Adelphia purchased TCI cable a couple of years ago here in the San Fernando Valley. Apparently they never bothered to inspect any of the switching equipment after the acquisition, and TCI had seriously overloaded some of the switches with more connections than was safe for optimal/sustained performance... kind of like a tangled octopus of extension cords plugged into a wall socket.
Anyway, the only people who had known this was going on were the old TCI people, who had either left or continued to report everything was hunky dory, right up until one of the switches blew up.
Multiply that one incident at one cable company by all of them, and it's no wonder they're in trouble.
What else could have been done?
@Home managed a patchwork network with 1.35 million customers. There's no way they could have quickly rolled out a response to Code Red on the scale required. As it was parts of their network were beginning to saturate before the block was put in place and with much of the activity now dampened they've removed the block.
No, while @Home did a terrible job at informing it's customers and training it's own staff they did finally get the response right - heck, they really didn't have any alternatives. Just blocking the ports and getting their network traffic back under control was clearly what needed to be done and the first step for any possible response strategy.
As to support most @Home customers won't trust them to get the date right; the Dilbert cartoon about letting cable-modem support monkeys reel through their script while waiting for the point a human intellect kicks in was so @Home!
By the way the @Home pages on Code Red still just say "patch your server." No mention it's been sitting on the 'net for who knows how long beaconing out it's lack of security to everyone and is now likely thoroughly pilfered and riddled with trojan horses, new accounts, turned into a zombie. Wonder what the legal liability is for bad advice like that?
I don't read ACs: If a post isn't worth so much as a nom de plume to its author then I wont bother either.
This arrangement, with @Home controlling the IP service, made some degree of sense when it was originally set up.
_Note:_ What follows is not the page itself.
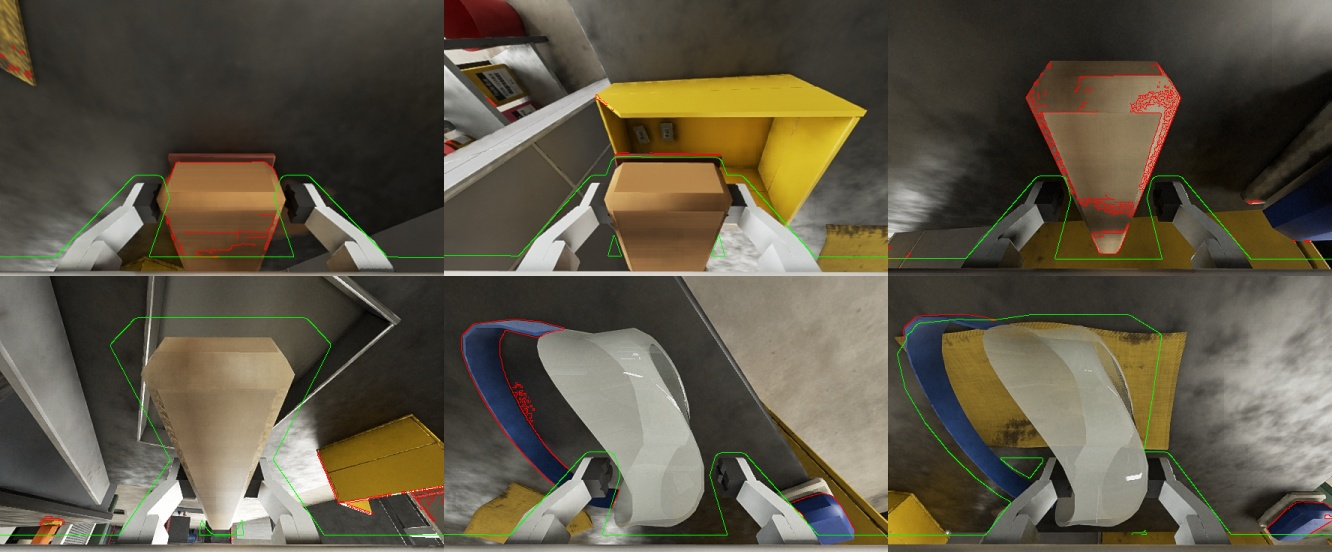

Much of the friction between @Home and its cable-television shareholders (AT&T Broadband, Comcast, Cox, etc) that has been reported recently is due to the cables wanting to provide services to IP devices other than PCs, and @Home dragging their feet about supporting them.
Happenned to me two days ago. I had to find out just how fucking awful the tech support is. The support person couldn't even create a ticket because their own trouble ticket system was down. What a fucking joke! Their 24.11.49.1 gateway is down (my subnet). I fixed the problem myself. How to fix? Turn DHCP off, since it won't work anyway. Set the netmask to 255.0.0.0 and set your default route to some other gateway e.g. 24.11.50.1. Try it, it worked for me.
Type in 'www' in your URL bar.
Log in with your user name and password.
See this web page, it is a very configurable portal and you can edit your email addresses, change your passwords, upload files to your homepage. And all of this works in Windows, Mac, and Linux. No special software is required, just a standards supporting webbrowser.
It may be my ignorance, but I don't know any other ISP that provides that kind of crossplatform solution.
@home also does your email 'mail' and nntp 'news'. And the nntp has good lists, even an @home unix list.